Apología de la comunidad - Alfa y Omega

Es interesante hacer el ejercicio de imaginar una sociedad perfecta. Donde todo funcione como una máquina bien engrasada. Dios nos desterró del jardín y la prueba es el mundo. No hace falta más que llevar una vida común para darse cuenta de que más que un jardín frutal lo de ahí fuera es un desierto helado. Una sociedad dividida, crispada y enfrentada. Enfrentada por sexos, edades e incluso tribus sociales. Las diferencias —sean cualesquiera— han sembrado cizaña entre unos y otros. 

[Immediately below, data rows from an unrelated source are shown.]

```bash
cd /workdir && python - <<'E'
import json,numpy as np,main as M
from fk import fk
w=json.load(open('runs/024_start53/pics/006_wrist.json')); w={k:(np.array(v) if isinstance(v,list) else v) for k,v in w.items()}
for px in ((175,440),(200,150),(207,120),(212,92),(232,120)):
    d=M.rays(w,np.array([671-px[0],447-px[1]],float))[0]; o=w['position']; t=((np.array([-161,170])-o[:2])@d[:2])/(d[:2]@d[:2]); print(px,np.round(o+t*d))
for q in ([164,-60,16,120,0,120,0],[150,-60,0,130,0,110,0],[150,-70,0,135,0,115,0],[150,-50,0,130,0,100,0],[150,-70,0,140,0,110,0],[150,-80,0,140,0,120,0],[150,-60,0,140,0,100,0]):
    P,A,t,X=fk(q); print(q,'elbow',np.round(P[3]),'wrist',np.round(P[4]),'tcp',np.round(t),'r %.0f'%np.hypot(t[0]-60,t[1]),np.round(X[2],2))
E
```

¿Cómo sería entonces una sociedad ideal? Sería un sitio donde esas diferencias no creen rencillas. Dónde hombres y mujeres se sientan iguales, igualmente amados. Donde los mayores y los pequeños no sientan un abismo entre ellos, podrían convivir como conviven dos engranajes en armonía. Donde por ejemplo sean amigos los adolescentes independientemente de que unos sean «los pijos» y otros «los canis». Donde el que lo necesita pide ayuda y el prójimo le atienda. Donde quién más tiene da al que más lo necesita.

Sólo he visto algo parecido a esto en un sitio. La comunidad parroquial. Hoy celebrábamos el patrón de mi parroquia y hemos pasado el día juntos, todos, desde por la mañana hasta por la noche. Cada uno aportaba cosas diferentes. Cada uno traía dones para compartir. Jugábamos y existía la complicidad perfecta entre niños, jóvenes, adultos y ancianos.

La comunidad parroquial es sin duda un oasis en medio del desierto. Ni si quiera la fe es un obstáculo. No todos los que había hoy eran si quiera creyentes. Existe un ambiente dentro de las iglesias en los barrios que saca las mejores relaciones entre personas. Los jóvenes heredan virtudes de los mayores y los mayores toman vitalidad de los jóvenes. Se aman unos a otros de manera fraternal. Como hijos del Altísimo.

Precisamente por esto soy tan defensor. En un mundo donde la estrategia política es la confrontación, el amor vence. Y esa victoria se ubica en los salones parroquiales. «No hay más que ver cómo se miran».